Établir la juste valeur d’un dommage va bien au-delà du simple exercice comptable. Tout est question de contexte, explique cette juricomptable…
Mélissa Chevalier du cabinet Mazars
Mélissa Chevalier du cabinet Mazars
Il ne s’agit pas que de savoir compter, encore faut-il savoir quels chiffres comptabiliser, et surtout leur donner du contexte. Car lorsqu’il s’agit d’évaluer un dommage, tout est question de contexte, explique la juricomptable Mélissa Chevalier, qui s’est jointe au cabinet Mazars au printemps dernier.

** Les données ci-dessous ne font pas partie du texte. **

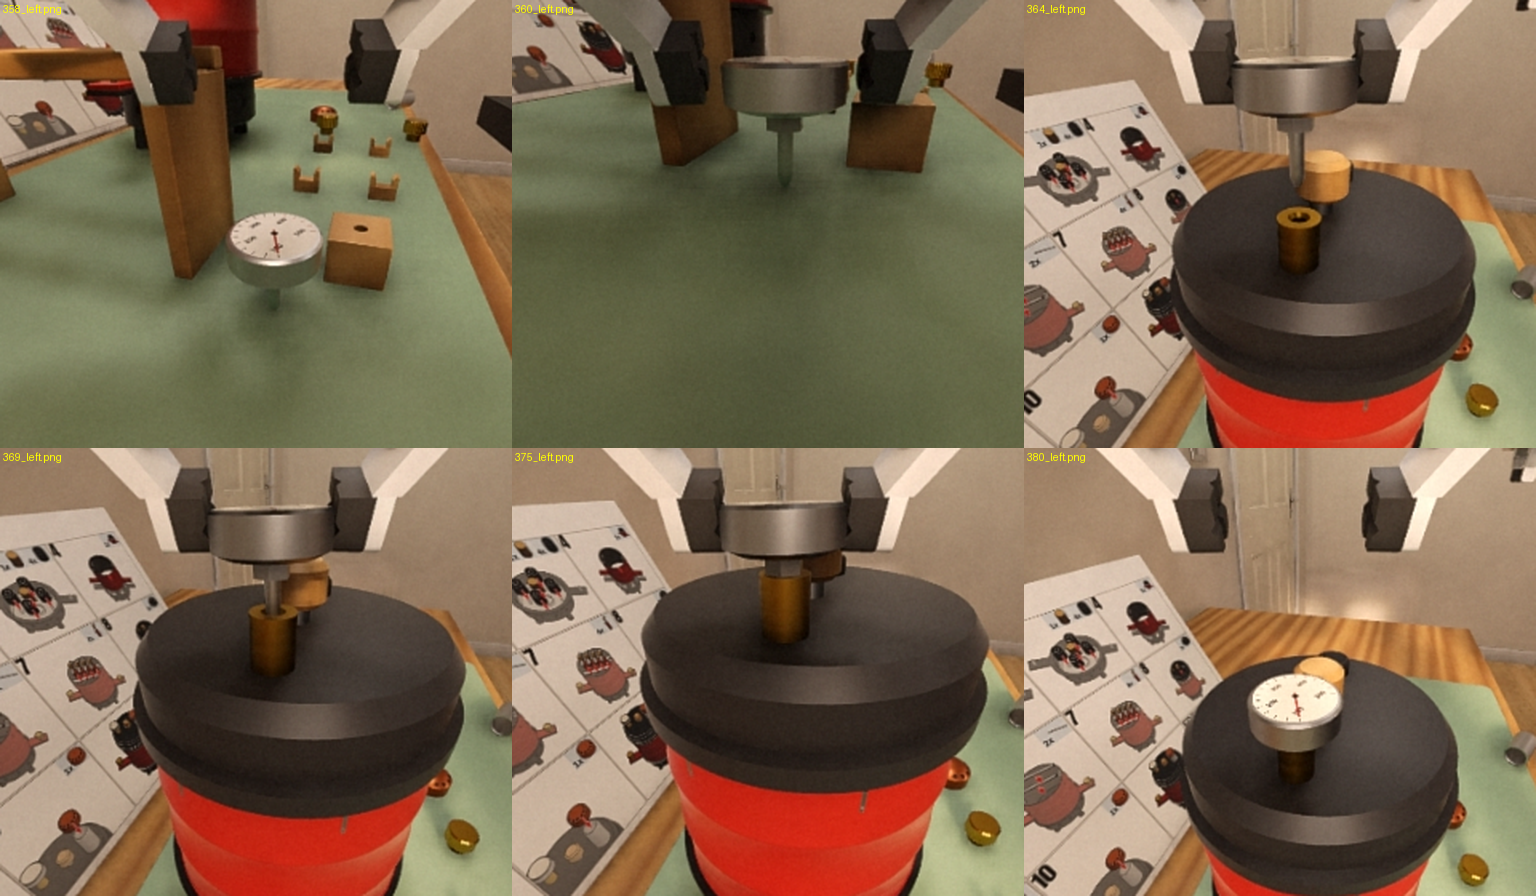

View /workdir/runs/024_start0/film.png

Elle cite le cas d’un ancien client, un horticulteur dont la pépinière a perdu une part importante de sa production, voici quelques années. « Il fallait calculer le bénéfice futur perdu pendant la durée du sévice. Pour y arriver, il fallait tenir compte de son marché, de ses débouchés, de sa distribution, des risques inhérents à une telle production, du temps de récolte perdu, etc. »

Calculer simplement la valeur d’un plant d’arbre ou de fleur ne suffisait pas. Il fallait arriver à une analyse qui tienne compte d’une foule de variables essentielles à la bonne marche d’une pépinière.

Et pour compliquer davantage les choses, pour les plants de frênes, par exemple, il faut également comptabiliser des scénarios comme la dévastation éventuelle—et la perte d’une récolte future—causée par l’agrile du frêne…

Des expertises

Les expertises de la directrice principale des services de juricomptabilité chez Mazars sont sollicitées surtout lorsqu’il y a litige sur la valeur à accorder à une situation. Notamment en matière matrimoniale.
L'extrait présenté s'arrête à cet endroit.